The Cold War – 1990

The steel mill continued to dominate the neighborhood, but residents diversified, finding work in fishing, canneries, flour mills, Boeing, and other Seattle employers. Over the years, the tideflats were filled, and the port grew on the north side of Spokane Street, once considered a highway.

During World War II, the few Japanese-American families in Delridge went to internment camps, and temporary war-worker housing crowded the playfields and empty lots. An influx of workers from the Midwest and South changed the neighborhood’s demographics. By 1990, Filipinos, Koreans, Samoans, and African-Americans made up more than one-third of the population; the high incidence of home ownership during the 1950s declined and the number of renters increased.
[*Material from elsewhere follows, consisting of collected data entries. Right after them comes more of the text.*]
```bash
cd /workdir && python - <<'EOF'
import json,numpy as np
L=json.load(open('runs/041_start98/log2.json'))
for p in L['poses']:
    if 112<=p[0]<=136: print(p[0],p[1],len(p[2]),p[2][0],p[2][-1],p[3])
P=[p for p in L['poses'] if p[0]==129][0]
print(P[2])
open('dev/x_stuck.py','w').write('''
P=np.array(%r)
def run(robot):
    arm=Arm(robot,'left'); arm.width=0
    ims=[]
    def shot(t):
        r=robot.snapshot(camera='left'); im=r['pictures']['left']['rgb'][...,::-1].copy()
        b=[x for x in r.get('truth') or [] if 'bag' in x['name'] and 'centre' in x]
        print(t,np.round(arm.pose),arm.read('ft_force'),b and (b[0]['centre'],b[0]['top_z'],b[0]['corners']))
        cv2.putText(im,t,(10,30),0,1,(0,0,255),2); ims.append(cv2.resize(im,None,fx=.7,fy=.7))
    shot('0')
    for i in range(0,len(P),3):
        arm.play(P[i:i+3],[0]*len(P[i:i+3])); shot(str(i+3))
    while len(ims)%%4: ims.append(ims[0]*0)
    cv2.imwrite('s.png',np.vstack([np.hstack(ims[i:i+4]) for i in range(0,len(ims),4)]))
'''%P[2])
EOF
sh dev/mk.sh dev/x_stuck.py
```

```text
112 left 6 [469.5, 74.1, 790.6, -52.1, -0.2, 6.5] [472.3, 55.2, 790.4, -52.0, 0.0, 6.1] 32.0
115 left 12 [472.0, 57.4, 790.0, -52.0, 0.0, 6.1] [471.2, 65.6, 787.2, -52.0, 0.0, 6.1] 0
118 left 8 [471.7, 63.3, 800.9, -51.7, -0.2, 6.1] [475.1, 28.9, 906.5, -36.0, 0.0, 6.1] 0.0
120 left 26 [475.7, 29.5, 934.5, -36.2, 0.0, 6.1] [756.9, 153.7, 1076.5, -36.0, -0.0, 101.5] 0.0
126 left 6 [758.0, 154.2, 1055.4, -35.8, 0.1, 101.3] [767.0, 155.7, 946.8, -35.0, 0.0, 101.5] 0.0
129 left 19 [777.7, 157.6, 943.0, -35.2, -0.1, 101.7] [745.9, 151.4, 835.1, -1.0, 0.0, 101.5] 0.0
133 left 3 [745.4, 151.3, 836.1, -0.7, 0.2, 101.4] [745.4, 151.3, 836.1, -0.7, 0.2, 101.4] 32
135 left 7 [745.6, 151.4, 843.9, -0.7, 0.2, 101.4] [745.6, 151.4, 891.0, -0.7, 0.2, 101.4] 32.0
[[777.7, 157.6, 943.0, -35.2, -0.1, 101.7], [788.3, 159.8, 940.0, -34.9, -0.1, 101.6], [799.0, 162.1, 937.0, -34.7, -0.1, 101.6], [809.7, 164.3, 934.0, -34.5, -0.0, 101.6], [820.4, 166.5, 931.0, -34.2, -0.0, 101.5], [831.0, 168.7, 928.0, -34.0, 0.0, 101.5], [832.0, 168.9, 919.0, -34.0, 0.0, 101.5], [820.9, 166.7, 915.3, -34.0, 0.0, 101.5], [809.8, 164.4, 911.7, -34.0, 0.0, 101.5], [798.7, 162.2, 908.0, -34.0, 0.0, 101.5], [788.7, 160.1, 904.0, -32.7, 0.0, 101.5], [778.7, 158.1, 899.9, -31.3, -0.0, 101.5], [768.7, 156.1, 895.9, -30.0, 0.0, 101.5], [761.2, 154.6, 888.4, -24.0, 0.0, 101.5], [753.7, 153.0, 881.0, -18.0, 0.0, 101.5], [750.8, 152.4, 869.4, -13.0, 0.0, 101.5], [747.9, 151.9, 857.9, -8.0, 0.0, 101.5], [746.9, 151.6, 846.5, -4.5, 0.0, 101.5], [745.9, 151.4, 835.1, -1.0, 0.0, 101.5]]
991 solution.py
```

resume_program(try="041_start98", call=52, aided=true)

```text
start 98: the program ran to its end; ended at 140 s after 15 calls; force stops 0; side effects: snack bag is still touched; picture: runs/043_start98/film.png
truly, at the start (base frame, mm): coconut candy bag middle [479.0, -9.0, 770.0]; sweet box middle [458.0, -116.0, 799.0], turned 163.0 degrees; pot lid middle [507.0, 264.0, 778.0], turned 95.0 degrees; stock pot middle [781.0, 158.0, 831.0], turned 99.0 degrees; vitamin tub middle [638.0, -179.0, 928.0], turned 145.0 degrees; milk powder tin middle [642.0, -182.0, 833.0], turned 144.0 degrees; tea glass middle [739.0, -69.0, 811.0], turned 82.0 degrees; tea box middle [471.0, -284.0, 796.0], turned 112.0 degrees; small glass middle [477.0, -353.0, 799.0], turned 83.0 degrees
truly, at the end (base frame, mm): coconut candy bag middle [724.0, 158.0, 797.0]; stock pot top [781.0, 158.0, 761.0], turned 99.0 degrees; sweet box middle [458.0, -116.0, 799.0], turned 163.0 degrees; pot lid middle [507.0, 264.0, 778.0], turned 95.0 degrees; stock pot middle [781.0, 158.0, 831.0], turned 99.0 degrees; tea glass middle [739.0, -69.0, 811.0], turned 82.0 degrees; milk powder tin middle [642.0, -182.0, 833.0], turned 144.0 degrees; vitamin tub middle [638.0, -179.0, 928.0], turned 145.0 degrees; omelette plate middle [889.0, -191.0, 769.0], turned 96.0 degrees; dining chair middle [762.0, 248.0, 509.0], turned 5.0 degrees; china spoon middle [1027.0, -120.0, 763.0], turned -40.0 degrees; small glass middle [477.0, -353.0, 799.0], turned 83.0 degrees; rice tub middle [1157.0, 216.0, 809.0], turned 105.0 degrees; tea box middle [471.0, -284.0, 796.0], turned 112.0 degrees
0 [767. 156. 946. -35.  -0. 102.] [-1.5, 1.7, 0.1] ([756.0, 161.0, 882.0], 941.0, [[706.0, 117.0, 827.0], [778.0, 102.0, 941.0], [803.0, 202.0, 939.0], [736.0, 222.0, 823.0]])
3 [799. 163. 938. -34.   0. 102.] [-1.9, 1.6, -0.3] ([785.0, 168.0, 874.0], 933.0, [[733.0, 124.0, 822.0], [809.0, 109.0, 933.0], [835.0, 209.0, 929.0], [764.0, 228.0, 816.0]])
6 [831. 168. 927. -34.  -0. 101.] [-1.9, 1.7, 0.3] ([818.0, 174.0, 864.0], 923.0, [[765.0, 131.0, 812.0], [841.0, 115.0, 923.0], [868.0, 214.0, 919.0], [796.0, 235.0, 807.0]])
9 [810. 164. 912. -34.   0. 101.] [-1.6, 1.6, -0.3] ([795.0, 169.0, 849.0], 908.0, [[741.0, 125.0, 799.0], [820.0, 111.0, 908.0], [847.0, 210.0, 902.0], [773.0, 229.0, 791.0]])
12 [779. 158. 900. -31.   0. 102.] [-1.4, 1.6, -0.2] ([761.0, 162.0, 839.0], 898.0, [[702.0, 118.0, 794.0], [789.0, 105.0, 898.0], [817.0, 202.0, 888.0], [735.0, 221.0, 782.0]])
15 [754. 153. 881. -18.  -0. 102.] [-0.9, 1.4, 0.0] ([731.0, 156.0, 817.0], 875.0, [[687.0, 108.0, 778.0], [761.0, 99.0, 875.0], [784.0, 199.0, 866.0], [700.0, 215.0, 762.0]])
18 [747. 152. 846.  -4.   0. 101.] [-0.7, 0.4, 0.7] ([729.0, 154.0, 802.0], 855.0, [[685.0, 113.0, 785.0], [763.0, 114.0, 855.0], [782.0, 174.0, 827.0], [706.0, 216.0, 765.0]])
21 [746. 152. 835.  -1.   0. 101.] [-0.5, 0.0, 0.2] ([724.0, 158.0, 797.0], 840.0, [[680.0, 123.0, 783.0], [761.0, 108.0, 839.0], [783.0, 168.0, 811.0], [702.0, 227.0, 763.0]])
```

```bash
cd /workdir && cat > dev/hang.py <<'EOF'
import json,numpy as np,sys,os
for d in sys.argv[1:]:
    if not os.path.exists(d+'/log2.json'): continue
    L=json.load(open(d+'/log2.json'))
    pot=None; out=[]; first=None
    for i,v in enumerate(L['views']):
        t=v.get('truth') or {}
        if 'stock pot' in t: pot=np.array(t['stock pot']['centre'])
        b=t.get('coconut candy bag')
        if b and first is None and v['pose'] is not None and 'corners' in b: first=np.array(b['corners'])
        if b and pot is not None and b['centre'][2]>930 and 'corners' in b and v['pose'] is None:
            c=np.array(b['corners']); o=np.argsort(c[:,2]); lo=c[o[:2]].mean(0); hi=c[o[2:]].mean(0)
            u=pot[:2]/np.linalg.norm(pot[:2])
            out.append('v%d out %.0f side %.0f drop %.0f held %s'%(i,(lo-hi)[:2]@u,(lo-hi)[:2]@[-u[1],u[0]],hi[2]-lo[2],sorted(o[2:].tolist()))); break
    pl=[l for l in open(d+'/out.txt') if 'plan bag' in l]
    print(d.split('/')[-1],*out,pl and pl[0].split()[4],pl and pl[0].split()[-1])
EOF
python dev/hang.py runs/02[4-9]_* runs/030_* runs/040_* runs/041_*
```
South Seattle Community College opened on the top of Puget Ridge in 1969. Traffic increased; larger businesses and office buildings crowded out neighborhood businesses. But over the years, the greenness of Delridge—its potential for landslides, periodic flooding, its ravines and creeks saved it from rapid development.

A ten-year effort, led by Seattle Public Utilities and Parks and Recreation, restored Longfellow Creek to health and blazed a heritage trail from Yancey Street south of the steel mill to a bog at Roxhill. In recent years, Delridge Neighborhoods Development Association has converted the old Cooper School to the Youngstown Cultural Arts Center, funded low-income housing, and envisioned a new Delridge Library integrated with housing and street-front space for small businesses and offices.

Throughout the years, Delridge has maintained its reputation as a boot strap community.